Fino al payoff finale, che rientra nelle righe, dopo questa piccola provocazione, per parlarci di una lezione di grande rispetto nei confronti del concorrente di una vita.

Il linguaggio dell’ADV

“Grazie, Dieter Zetsche, per tutti questi anni di ispirante competizione”: questa potrebbe essere una più che plausibile traduzione del payoff finale di questo video, condotto nell’estrema semplicità, nei suoi 53 secondi di durata. Un video-advertising che si gioca su un doppio filo: rispetto e ironia. Parlare degli altri, riconoscendone il valore, sfruttando una news che corre alla velocità della luce nel mondo della finanza e dei motori, e trasformandola in un memorabile episodio di real-time marketing.
Lo spot, che per ora si trova solamente su YouTube, ma che speriamo presto di vedere sui planning media delle reti TV, ci dimostra come sia possibile concatenare i migliori aspetti dell’advertising – immediatezza e messaggio in primis – senza rinunciare al caratteristico tono di voce che contraddistingue ogni brand e che, per BMW, è certamente quello della non-troppo-velata ironia.
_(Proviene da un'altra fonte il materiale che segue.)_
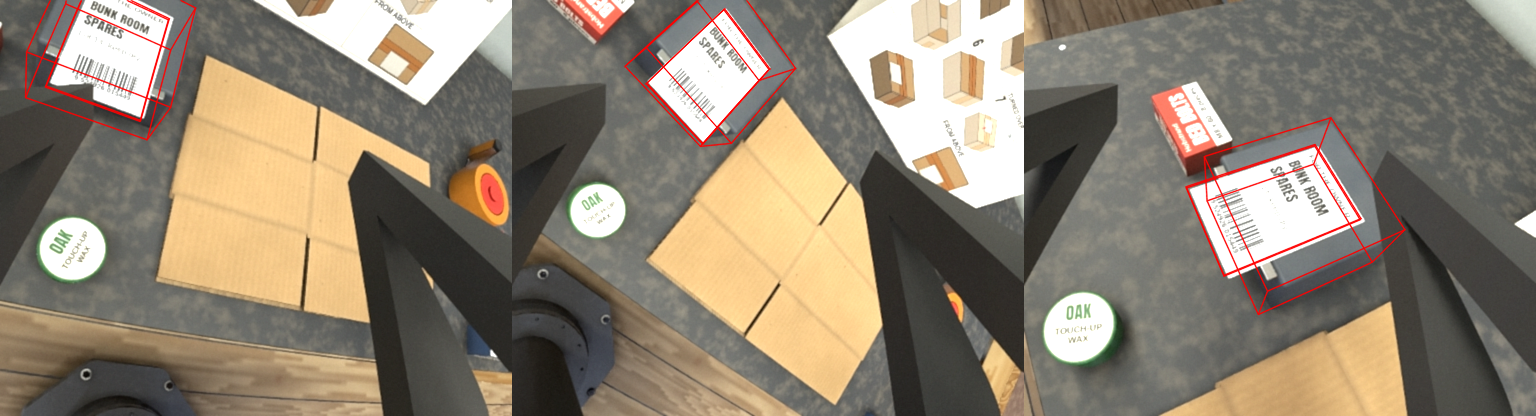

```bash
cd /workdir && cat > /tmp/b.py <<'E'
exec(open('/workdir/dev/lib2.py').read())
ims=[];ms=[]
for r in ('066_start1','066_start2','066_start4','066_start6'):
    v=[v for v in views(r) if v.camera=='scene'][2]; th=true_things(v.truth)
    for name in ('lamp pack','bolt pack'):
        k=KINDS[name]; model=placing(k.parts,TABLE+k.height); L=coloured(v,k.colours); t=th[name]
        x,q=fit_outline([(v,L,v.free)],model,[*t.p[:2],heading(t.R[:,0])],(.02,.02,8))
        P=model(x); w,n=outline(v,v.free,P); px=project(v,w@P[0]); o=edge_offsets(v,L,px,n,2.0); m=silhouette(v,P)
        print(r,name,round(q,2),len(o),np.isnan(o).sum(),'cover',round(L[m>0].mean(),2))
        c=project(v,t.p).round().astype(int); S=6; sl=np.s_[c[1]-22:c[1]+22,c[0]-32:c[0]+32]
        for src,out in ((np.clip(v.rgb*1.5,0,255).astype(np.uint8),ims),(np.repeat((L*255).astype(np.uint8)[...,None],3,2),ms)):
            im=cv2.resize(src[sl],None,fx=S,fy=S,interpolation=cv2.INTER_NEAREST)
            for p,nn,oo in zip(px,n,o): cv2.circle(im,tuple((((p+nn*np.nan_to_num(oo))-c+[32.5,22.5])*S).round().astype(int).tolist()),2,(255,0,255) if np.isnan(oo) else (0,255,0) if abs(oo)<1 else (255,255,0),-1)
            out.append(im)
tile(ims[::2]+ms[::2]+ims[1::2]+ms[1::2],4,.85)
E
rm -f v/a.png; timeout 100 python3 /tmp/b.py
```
I valori di un brand ispirano il tono di voce

BMW è da sempre un brand che “osa”: lo fa con un linguaggio competitivo. Sono memorabili i payoff che accompagnano spesso il logo, che si ritrovano nella home del sito o nelle chiose degli spot, forti, corposi, come “driving pleasure has a name”, “become the best”, “show them all”, “the way to the top”. Certo, possono suonare come elementi ridondanti ma, a tutti gli effetti, sono parte di un codice di condotta che da sempre contraddistingue il loro linguaggio di brand.  Che, però, in questo spot viene mediato, scende a patti, diventa quasi più umile riconoscendo, a Dieter e – di conseguenza – al brand competitor – un valore fondamentale: quello di essere stati concorrenti memorabili, “ispiratori”.
Fino alla stoccata finale, in pieno stile BMW, dove, con la massima ironia, il caro vecchio Dieter sfreccia verso nuovi orizzonti di gloria a bordo del bolide della casa d’auto dell’Elica.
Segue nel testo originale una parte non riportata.